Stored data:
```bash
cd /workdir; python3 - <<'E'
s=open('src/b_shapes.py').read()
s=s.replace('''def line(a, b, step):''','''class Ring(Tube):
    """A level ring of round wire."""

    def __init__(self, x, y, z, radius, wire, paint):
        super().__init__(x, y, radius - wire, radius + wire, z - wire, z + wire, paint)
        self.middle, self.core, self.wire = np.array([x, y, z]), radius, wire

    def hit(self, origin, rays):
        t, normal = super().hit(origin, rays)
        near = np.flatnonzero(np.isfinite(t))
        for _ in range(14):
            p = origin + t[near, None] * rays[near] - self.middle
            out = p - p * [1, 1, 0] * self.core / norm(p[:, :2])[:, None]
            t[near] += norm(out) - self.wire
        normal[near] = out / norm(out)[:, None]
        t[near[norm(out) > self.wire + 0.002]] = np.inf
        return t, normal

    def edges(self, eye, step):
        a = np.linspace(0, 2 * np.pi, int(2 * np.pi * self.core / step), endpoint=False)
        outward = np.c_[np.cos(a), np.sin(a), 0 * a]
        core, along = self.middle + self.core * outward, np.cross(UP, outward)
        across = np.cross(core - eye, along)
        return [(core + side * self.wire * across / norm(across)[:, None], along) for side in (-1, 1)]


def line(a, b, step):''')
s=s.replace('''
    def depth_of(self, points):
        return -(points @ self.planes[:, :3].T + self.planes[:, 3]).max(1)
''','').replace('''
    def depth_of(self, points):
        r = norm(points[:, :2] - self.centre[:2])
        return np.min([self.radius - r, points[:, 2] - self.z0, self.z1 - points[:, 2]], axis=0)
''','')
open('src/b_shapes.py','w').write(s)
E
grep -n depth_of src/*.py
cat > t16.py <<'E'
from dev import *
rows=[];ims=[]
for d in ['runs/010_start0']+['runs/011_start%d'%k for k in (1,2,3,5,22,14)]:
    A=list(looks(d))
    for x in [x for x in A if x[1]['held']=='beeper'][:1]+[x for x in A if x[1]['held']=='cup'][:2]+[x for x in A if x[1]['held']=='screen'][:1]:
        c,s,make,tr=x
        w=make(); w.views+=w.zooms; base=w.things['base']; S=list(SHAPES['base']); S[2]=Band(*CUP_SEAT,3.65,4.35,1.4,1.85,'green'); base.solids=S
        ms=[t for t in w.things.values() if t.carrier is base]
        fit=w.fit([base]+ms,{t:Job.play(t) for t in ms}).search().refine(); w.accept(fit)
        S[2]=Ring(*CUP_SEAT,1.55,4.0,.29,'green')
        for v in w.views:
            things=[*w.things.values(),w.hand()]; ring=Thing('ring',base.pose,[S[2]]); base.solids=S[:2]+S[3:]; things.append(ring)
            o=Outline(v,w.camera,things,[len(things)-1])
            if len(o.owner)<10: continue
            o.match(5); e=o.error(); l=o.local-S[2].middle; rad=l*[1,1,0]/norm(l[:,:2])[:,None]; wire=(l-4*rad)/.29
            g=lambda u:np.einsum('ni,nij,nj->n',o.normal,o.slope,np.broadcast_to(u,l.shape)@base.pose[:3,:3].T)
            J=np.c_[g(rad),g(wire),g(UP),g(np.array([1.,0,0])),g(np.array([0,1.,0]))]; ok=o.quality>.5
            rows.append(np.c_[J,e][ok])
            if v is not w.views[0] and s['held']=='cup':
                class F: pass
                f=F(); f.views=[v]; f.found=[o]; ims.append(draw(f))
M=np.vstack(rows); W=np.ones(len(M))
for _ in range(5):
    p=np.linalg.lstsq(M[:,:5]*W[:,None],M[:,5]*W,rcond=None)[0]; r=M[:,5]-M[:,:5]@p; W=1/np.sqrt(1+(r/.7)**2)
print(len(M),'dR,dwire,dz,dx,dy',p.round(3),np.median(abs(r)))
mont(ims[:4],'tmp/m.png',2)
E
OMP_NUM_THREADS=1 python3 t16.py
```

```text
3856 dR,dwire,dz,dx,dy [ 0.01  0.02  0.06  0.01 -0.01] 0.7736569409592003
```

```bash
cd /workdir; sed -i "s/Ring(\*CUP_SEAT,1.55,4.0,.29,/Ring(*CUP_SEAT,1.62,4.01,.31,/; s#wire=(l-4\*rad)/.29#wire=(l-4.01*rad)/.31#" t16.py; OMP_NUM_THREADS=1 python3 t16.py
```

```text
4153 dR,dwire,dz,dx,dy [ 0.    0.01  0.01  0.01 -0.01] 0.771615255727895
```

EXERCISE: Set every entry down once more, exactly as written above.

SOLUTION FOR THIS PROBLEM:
```bash
cd /workdir; python3 - <<'E'
s=open('src/b_shapes.py').read()
s=s.replace('''def line(a, b, step):''','''class Ring(Tube):
    """A level ring of round wire."""

    def __init__(self, x, y, z, radius, wire, paint):
        super().__init__(x, y, radius - wire, radius + wire, z - wire, z + wire, paint)
        self.middle, self.core, self.wire = np.array([x, y, z]), radius, wire

    def hit(self, origin, rays):
        t, normal = super().hit(origin, rays)
        near = np.flatnonzero(np.isfinite(t))
        for _ in range(14):
            p = origin + t[near, None] * rays[near] - self.middle
            out = p - p * [1, 1, 0] * self.core / norm(p[:, :2])[:, None]
            t[near] += norm(out) - self.wire
        normal[near] = out / norm(out)[:, None]
        t[near[norm(out) > self.wire + 0.002]] = np.inf
        return t, normal

    def edges(self, eye, step):
        a = np.linspace(0, 2 * np.pi, int(2 * np.pi * self.core / step), endpoint=False)
        outward = np.c_[np.cos(a), np.sin(a), 0 * a]
        core, along = self.middle + self.core * outward, np.cross(UP, outward)
        across = np.cross(core - eye, along)
        return [(core + side * self.wire * across / norm(across)[:, None], along) for side in (-1, 1)]


def line(a, b, step):''')
s=s.replace('''
    def depth_of(self, points):
        return -(points @ self.planes[:, :3].T + self.planes[:, 3]).max(1)
''','').replace('''
    def depth_of(self, points):
        r = norm(points[:, :2] - self.centre[:2])
        return np.min([self.radius - r, points[:, 2] - self.z0, self.z1 - points[:, 2]], axis=0)
''','')
open('src/b_shapes.py','w').write(s)
E
grep -n depth_of src/*.py
cat > t16.py <<'E'
from dev import *
rows=[];ims=[]
for d in ['runs/010_start0']+['runs/011_start%d'%k for k in (1,2,3,5,22,14)]:
    A=list(looks(d))
    for x in [x for x in A if x[1]['held']=='beeper'][:1]+[x for x in A if x[1]['held']=='cup'][:2]+[x for x in A if x[1]['held']=='screen'][:1]:
        c,s,make,tr=x
        w=make(); w.views+=w.zooms; base=w.things['base']; S=list(SHAPES['base']); S[2]=Band(*CUP_SEAT,3.65,4.35,1.4,1.85,'green'); base.solids=S
        ms=[t for t in w.things.values() if t.carrier is base]
        fit=w.fit([base]+ms,{t:Job.play(t) for t in ms}).search().refine(); w.accept(fit)
        S[2]=Ring(*CUP_SEAT,1.55,4.0,.29,'green')
        for v in w.views:
            things=[*w.things.values(),w.hand()]; ring=Thing('ring',base.pose,[S[2]]); base.solids=S[:2]+S[3:]; things.append(ring)
            o=Outline(v,w.camera,things,[len(things)-1])
            if len(o.owner)<10: continue
            o.match(5); e=o.error(); l=o.local-S[2].middle; rad=l*[1,1,0]/norm(l[:,:2])[:,None]; wire=(l-4*rad)/.29
            g=lambda u:np.einsum('ni,nij,nj->n',o.normal,o.slope,np.broadcast_to(u,l.shape)@base.pose[:3,:3].T)
            J=np.c_[g(rad),g(wire),g(UP),g(np.array([1.,0,0])),g(np.array([0,1.,0]))]; ok=o.quality>.5
            rows.append(np.c_[J,e][ok])
            if v is not w.views[0] and s['held']=='cup':
                class F: pass
                f=F(); f.views=[v]; f.found=[o]; ims.append(draw(f))
M=np.vstack(rows); W=np.ones(len(M))
for _ in range(5):
    p=np.linalg.lstsq(M[:,:5]*W[:,None],M[:,5]*W,rcond=None)[0]; r=M[:,5]-M[:,:5]@p; W=1/np.sqrt(1+(r/.7)**2)
print(len(M),'dR,dwire,dz,dx,dy',p.round(3),np.median(abs(r)))
mont(ims[:4],'tmp/m.png',2)
E
OMP_NUM_THREADS=1 python3 t16.py
```

```text
3856 dR,dwire,dz,dx,dy [ 0.01  0.02  0.06  0.01 -0.01] 0.7736569409592003
```

```bash
cd /workdir; sed -i "s/Ring(\*CUP_SEAT,1.55,4.0,.29,/Ring(*CUP_SEAT,1.62,4.01,.31,/; s#wire=(l-4\*rad)/.29#wire=(l-4.01*rad)/.31#" t16.py; OMP_NUM_THREADS=1 python3 t16.py
```

```text
4153 dR,dwire,dz,dx,dy [ 0.    0.01  0.01  0.01 -0.01] 0.771615255727895
```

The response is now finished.